Don't wait. Really, you should go direct to your nearest Apple retail store (look here for Apple in the UK or Apple in the US), buy yourself an iPad for Christmas, and you will then be able to get the reader app and the first chapter of Mirabilis free, with the other chapters available via our nifty in-app storefront. The Mirabilis graphic novel on iPad is our way of telling you that the Year of Wonders has arrived.

Thursday, 16 September 2010

Marvels yet to come

Following on from news of the Fabled Lands gamebooks and RPG, I can reveal there has been some early-stage talk about new print editions of both the Blood Sword and Way of the Tiger gamebooks. Now let me stress that it is just in discussion so far - but Oliver and I have already struck a deal with Fabled Lands LLP for Blood Sword, and Min (that's Mark Smith) is ironing out the WotT details with Jamie. Also, fans of WotT might also be interested to hear that, if Min and Jamie can find the right publisher, there's even a possibility (still but a twinkle in the mind's eye at this stage) of an Orb RPG. How cool is that? Cooler than the back of the icebox in Superman's fortress, that's how cool.
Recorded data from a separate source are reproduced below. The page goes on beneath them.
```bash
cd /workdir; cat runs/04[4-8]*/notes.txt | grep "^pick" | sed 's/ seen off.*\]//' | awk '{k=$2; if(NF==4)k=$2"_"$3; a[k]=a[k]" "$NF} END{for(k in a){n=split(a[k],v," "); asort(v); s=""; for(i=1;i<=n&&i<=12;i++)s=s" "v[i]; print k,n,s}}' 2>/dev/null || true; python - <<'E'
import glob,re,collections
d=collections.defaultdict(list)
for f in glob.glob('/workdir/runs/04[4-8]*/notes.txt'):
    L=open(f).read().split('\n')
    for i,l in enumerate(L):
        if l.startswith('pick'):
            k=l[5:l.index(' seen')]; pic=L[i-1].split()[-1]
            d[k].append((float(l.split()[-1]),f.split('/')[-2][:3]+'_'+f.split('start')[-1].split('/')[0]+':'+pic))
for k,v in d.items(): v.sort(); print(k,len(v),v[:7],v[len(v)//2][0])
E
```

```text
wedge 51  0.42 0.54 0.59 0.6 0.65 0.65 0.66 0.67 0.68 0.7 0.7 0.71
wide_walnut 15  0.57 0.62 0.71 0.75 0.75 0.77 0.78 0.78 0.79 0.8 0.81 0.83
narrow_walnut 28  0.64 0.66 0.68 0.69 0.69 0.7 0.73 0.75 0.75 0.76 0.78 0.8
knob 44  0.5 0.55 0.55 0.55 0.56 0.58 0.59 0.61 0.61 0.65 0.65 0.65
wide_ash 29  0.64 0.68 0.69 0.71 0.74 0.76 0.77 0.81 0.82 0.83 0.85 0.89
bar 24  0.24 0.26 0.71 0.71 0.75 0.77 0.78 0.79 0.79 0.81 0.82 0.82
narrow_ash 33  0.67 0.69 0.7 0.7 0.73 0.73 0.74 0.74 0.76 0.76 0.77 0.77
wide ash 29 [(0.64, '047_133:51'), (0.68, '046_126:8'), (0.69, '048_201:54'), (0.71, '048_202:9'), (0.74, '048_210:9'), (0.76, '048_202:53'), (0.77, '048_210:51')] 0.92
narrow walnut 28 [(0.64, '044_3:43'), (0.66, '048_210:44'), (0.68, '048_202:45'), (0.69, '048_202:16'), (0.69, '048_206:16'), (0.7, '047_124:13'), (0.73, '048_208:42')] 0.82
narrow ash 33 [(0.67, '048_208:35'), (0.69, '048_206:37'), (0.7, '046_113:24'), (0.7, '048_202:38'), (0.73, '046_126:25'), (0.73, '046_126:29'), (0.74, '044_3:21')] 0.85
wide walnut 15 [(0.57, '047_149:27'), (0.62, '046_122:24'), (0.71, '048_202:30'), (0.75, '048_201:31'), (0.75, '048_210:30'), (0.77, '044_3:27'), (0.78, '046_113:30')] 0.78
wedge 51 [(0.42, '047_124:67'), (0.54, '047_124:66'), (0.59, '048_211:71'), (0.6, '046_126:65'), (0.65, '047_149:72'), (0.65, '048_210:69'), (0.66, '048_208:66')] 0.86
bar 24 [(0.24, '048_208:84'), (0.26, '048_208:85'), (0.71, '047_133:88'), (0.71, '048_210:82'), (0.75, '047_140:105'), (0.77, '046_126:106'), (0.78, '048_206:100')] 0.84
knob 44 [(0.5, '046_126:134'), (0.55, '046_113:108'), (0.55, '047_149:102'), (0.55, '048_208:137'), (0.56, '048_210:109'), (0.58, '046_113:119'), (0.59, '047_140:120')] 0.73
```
On top of that, and now that we're all clear that this is gossip over the washing line, I'm hearing rumours that a new publisher may be about to approach Fabled Lands LLP with a proposal to take over the Dragon Warriors license after Magnum Opus Press bows out early next year. The good news for DW players is that this would ensure a smooth handover, hence an uninterrupted flow of new titles. So cross a finger or two, Legend fans. It ain't over till you see the white of Balor's eye.

Anyway, leaving aside all the scuttlebutt and promises, you might like to hear about a cast iron take-it-to-the bank certainty, which is that my current project Mirabilis (co-produced with Leo Hartas, Martin McKenna and Nikos Koutsis) will be out in the form of two splendid full-color graphic novels in plenty of time for Christmas. Mirabilis is a whole other blend of whimsical fantasy from the swords-n-spells of Legend, Orb and FL. Find out if it's your cup of tea right here.